The Baptist Press features an article highlighting the March 6 Harvest America crusade in Texas (and worldwide via live-streaming) led by megachurch pastor Greg Laurie. The article, entitled Harvest America Event Sees 25,000 Professions of Faith, includes a summary of these “professions”:
Event organizers reported that 6,300 in attendance [at the AT&T Stadium gathering] responded to the Gospel invitation issued by Laurie. Additionally, more than 18,000 professions of faith were made at host locations and 1,042 more were made through the online webcast, bringing the total number of professions of faith to more than 25,000.
Sounds great, right? Maybe not.
While Southern Baptists of Texas Convention were supportive of Laurie’s crusade, by providing counselors for the event and simulcasting it in churches around the state, there is much about Laurie that is decidedly outside the traditional beliefs of Southern Baptists.
Yet, on the heels of such attention-grabbing headlines, The Christian Index, the newspaper of the Georgia Baptist Convention, reported on March 9 that Laurie will take his crusade to Atlanta in September 2016 and Arizona as part of the SBC Crossover in 2017.
Baptists are embracing this.

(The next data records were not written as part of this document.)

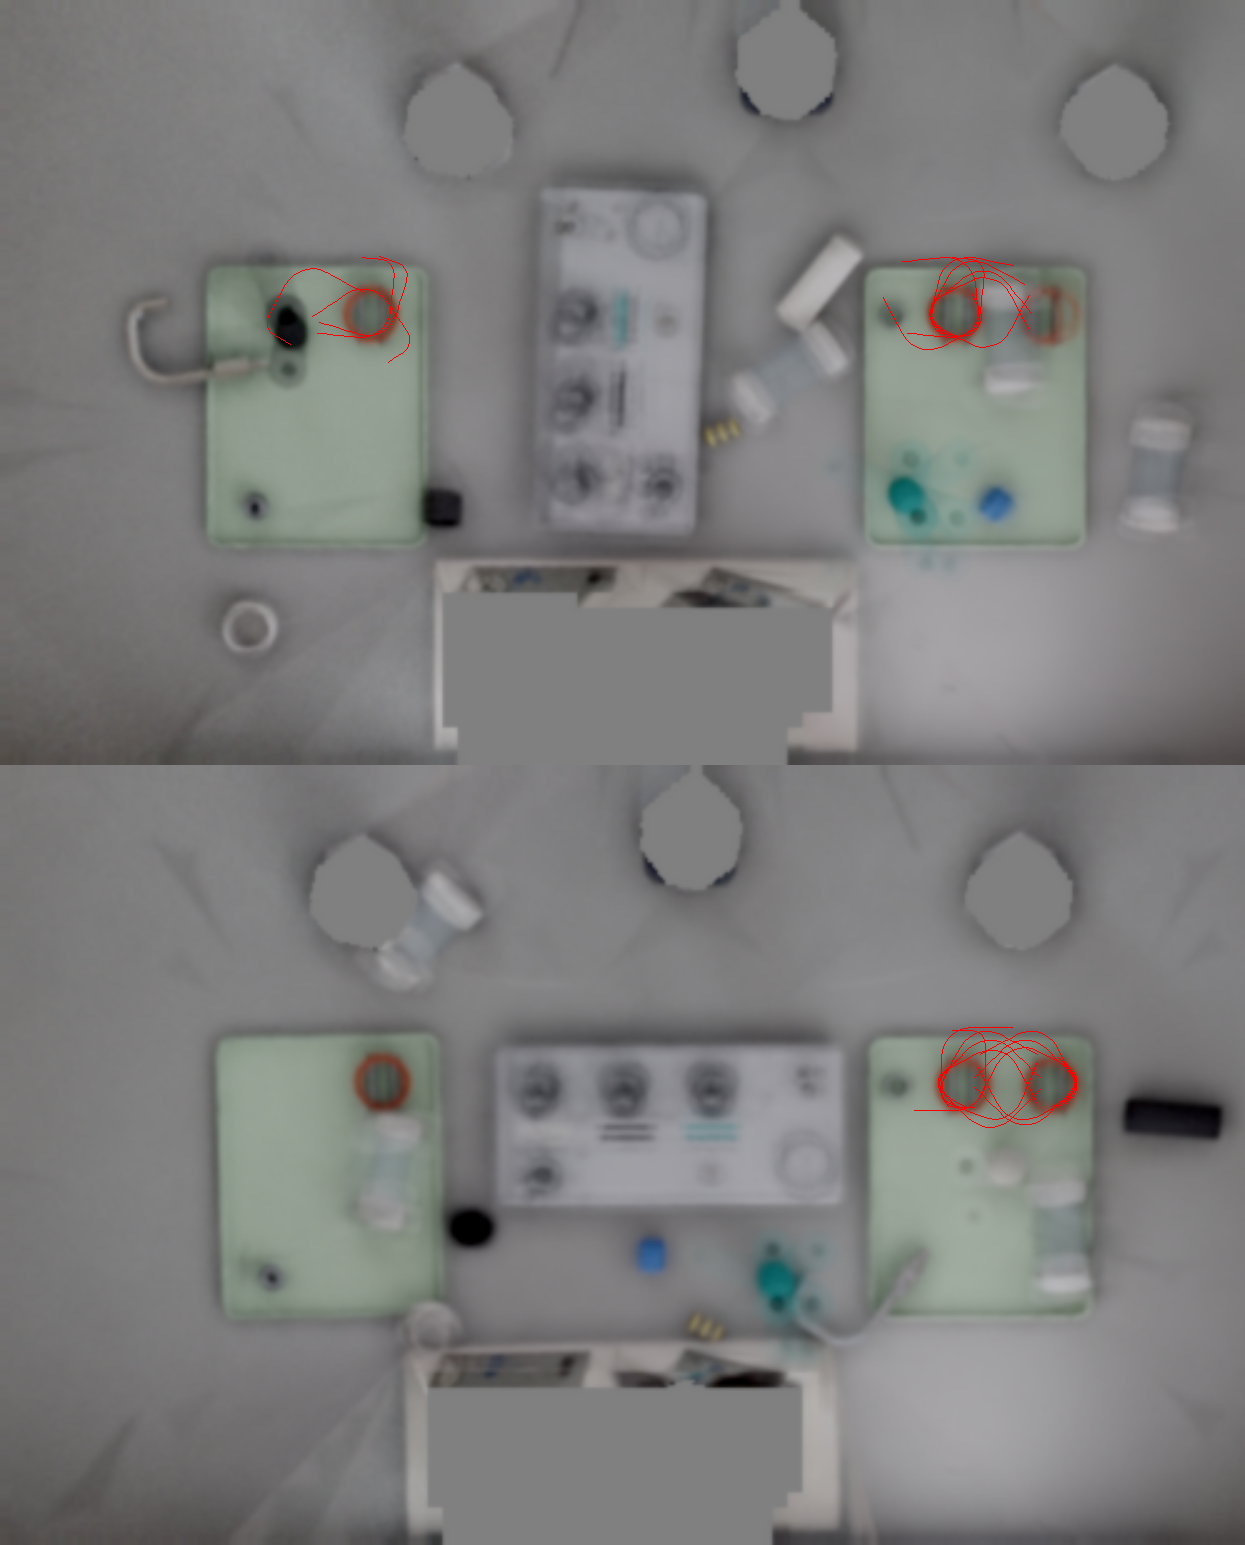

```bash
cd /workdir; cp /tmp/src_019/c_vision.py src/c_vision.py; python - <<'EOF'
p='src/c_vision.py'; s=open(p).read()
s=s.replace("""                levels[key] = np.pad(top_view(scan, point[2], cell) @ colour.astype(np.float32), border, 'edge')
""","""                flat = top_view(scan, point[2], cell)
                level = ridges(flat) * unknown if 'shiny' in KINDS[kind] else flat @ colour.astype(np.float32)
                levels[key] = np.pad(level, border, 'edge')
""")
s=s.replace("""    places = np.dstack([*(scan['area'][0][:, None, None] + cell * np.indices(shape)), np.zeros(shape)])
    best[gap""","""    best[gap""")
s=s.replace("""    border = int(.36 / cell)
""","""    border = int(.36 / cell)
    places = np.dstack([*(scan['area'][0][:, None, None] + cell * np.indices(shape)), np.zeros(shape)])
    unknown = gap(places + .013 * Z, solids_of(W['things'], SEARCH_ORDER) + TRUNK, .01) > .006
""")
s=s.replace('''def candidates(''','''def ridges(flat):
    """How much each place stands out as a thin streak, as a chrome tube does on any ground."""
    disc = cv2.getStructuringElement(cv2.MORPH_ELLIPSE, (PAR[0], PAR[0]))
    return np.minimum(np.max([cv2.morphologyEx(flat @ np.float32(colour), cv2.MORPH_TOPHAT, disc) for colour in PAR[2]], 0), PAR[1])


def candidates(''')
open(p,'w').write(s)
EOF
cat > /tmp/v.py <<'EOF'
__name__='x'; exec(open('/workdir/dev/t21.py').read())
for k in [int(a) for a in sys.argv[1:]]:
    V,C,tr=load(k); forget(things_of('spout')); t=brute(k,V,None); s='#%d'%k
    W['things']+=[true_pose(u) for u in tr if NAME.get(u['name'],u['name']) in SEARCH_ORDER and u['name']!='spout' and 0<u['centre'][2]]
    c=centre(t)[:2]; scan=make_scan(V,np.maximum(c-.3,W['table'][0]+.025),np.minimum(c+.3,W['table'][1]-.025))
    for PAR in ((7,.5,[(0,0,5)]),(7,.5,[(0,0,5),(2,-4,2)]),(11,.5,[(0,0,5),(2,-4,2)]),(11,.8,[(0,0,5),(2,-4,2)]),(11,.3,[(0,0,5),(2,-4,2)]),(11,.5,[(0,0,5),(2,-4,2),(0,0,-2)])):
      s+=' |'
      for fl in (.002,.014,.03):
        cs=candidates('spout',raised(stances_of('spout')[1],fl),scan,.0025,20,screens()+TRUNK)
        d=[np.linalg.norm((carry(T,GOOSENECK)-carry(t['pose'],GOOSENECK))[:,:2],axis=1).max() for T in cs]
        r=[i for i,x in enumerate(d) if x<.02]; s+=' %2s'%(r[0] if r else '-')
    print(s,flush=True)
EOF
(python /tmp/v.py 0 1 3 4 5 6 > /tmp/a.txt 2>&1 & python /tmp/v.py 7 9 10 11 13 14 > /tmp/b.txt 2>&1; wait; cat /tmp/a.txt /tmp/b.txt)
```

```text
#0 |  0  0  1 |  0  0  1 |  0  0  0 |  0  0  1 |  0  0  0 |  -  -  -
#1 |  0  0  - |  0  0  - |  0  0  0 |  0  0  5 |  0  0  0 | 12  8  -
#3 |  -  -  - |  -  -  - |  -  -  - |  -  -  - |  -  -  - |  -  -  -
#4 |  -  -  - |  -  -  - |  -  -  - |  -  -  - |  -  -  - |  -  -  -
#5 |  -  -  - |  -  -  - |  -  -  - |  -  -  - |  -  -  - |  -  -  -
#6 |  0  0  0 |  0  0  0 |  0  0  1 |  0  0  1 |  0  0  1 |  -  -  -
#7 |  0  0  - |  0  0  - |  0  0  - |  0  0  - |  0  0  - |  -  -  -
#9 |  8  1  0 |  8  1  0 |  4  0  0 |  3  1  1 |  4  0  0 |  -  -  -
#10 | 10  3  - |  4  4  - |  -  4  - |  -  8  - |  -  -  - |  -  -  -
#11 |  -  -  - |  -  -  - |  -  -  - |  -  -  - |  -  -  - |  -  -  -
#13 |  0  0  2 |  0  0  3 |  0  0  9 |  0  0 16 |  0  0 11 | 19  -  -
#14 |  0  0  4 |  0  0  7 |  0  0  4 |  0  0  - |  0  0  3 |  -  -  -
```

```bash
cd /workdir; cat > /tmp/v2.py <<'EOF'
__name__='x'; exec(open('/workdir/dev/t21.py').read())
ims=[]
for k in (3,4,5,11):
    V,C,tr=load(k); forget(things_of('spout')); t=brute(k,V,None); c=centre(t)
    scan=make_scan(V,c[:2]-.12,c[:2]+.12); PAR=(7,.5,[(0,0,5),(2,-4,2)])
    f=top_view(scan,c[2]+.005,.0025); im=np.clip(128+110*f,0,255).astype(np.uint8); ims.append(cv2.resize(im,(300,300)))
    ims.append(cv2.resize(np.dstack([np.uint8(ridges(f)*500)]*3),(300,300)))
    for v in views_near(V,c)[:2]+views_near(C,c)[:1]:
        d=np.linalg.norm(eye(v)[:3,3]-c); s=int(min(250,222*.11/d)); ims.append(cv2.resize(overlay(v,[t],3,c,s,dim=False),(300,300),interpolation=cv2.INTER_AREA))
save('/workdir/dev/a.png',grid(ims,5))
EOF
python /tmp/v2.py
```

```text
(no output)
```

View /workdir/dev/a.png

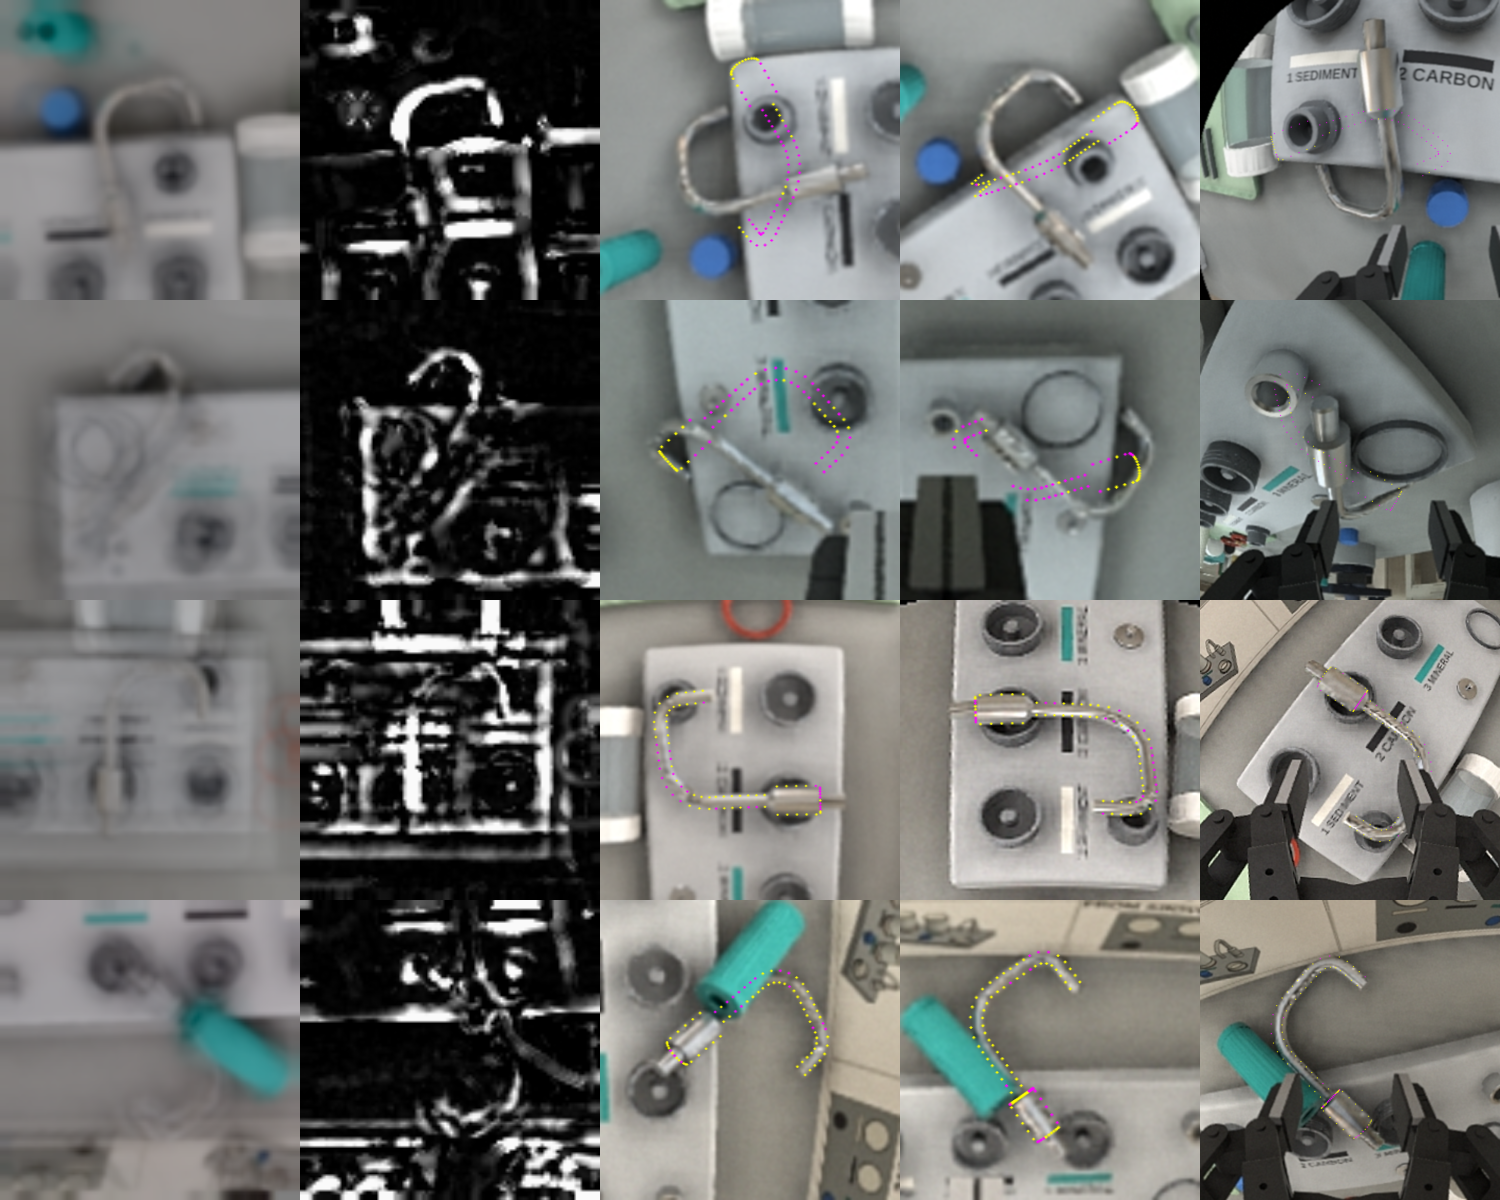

But should we?
Professions of faith in our Finney-esque, “all heads bowed, all eyes closed,” “raise that hand,” “repeat this prayer” altar call environment are as easy to elicit as getting Kenneth Copeland to speak in tongues for the promise of a seed faith donation. (Copeland will be joining Ronnie Floyd, current SBC president, at the upcoming “The Gathering”, by the way.)
Matthew Henry, the notable commentator, warns,
We are too apt to rest in a bare profession of faith, and to think that this will save us; it is a cheap and easy religion to say, ‘We believe in the articles of the Christian faith’, but it is a great delusion to imagine that this is enough to bring us to heaven.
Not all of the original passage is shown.